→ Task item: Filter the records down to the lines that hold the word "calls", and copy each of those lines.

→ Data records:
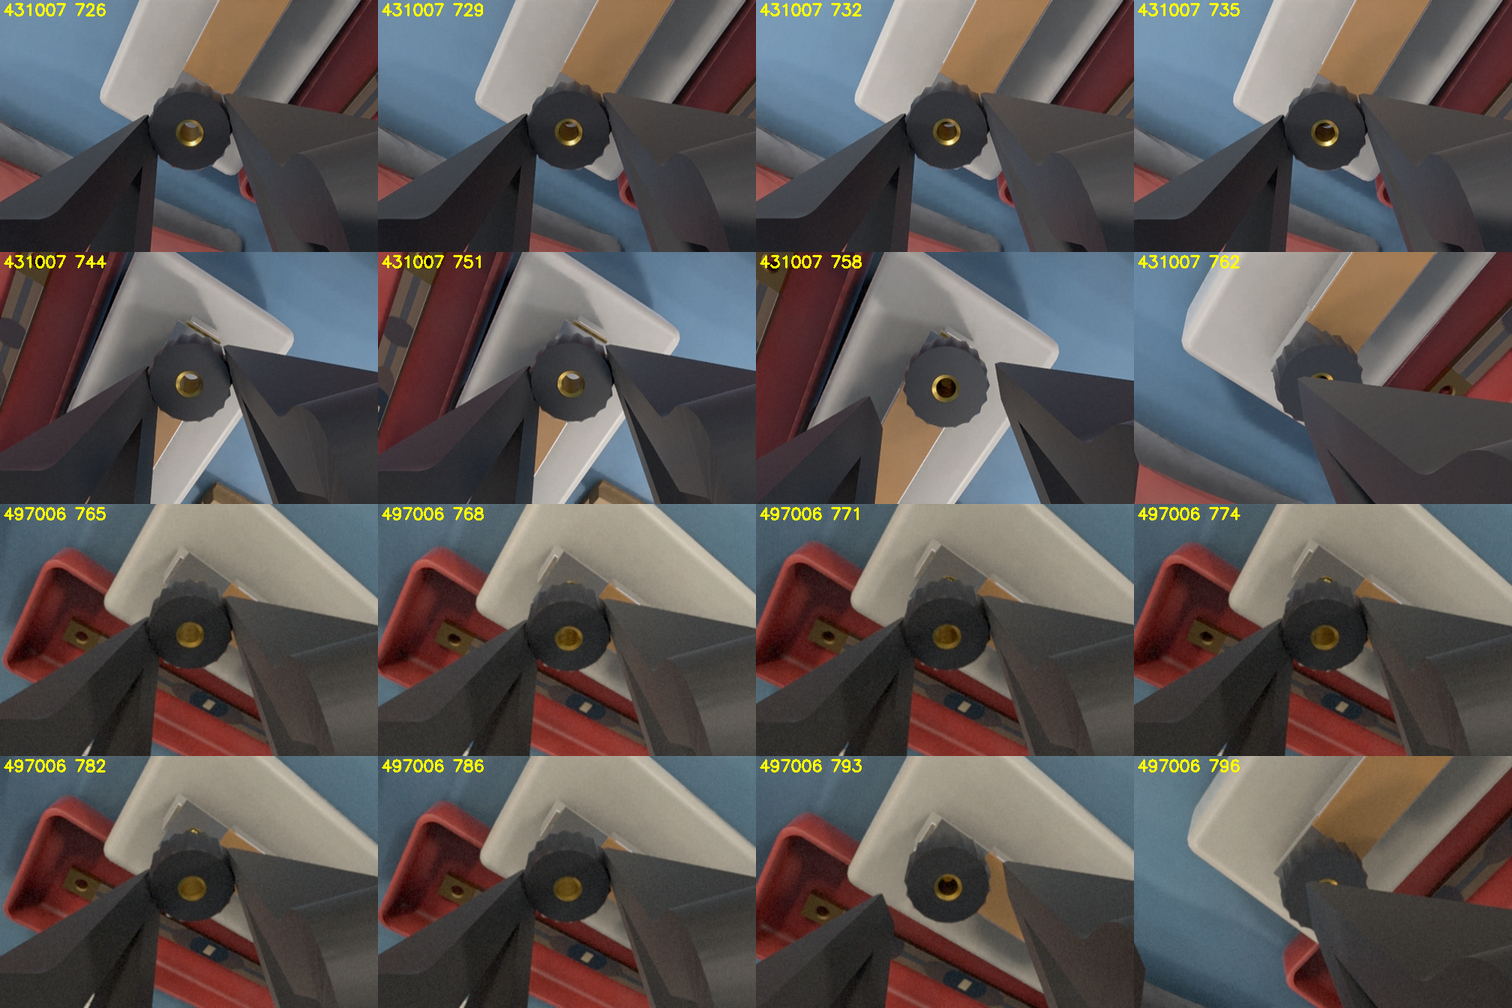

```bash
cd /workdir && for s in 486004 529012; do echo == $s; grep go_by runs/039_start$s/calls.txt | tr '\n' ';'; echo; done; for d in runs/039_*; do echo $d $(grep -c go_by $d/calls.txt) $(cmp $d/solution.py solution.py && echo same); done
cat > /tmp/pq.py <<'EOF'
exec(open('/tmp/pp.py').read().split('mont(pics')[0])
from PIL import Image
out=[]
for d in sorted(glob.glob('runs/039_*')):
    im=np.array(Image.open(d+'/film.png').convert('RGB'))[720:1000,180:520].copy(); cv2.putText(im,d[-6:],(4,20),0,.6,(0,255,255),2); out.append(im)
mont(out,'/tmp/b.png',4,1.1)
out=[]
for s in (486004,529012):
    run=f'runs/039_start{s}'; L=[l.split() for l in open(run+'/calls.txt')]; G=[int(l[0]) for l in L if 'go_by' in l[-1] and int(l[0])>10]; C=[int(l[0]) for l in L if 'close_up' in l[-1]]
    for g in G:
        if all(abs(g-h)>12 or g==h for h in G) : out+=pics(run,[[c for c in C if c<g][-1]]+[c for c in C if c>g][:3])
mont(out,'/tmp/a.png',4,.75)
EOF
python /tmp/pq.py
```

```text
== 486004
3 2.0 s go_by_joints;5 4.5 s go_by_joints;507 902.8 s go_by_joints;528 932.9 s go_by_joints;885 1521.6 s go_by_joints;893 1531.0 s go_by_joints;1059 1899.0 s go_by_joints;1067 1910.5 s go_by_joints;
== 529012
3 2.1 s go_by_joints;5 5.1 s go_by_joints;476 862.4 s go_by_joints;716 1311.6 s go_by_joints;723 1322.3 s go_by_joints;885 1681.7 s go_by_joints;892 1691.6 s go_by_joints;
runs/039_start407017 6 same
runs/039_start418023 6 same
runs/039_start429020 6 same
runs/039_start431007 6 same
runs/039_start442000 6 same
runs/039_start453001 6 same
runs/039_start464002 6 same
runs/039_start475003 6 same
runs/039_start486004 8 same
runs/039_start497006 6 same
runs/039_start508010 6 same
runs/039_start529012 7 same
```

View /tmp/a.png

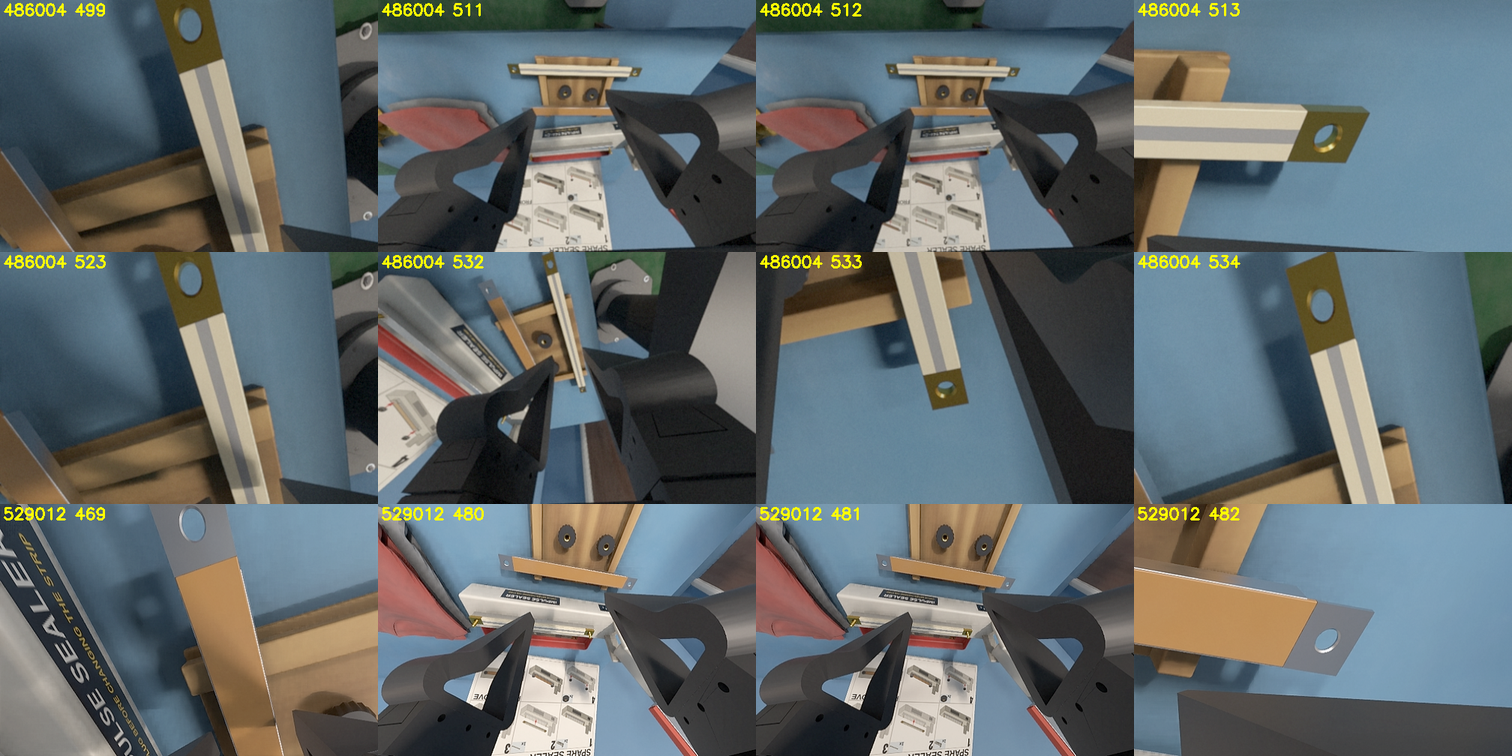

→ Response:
cd /workdir && for s in 486004 529012; do echo == $s; grep go_by runs/039_start$s/calls.txt | tr '\n' ';'; echo; done; for d in runs/039_*; do echo $d $(grep -c go_by $d/calls.txt) $(cmp $d/solution.py solution.py && echo same); done
    run=f'runs/039_start{s}'; L=[l.split() for l in open(run+'/calls.txt')]; G=[int(l[0]) for l in L if 'go_by' in l[-1] and int(l[0])>10]; C=[int(l[0]) for l in L if 'close_up' in l[-1]]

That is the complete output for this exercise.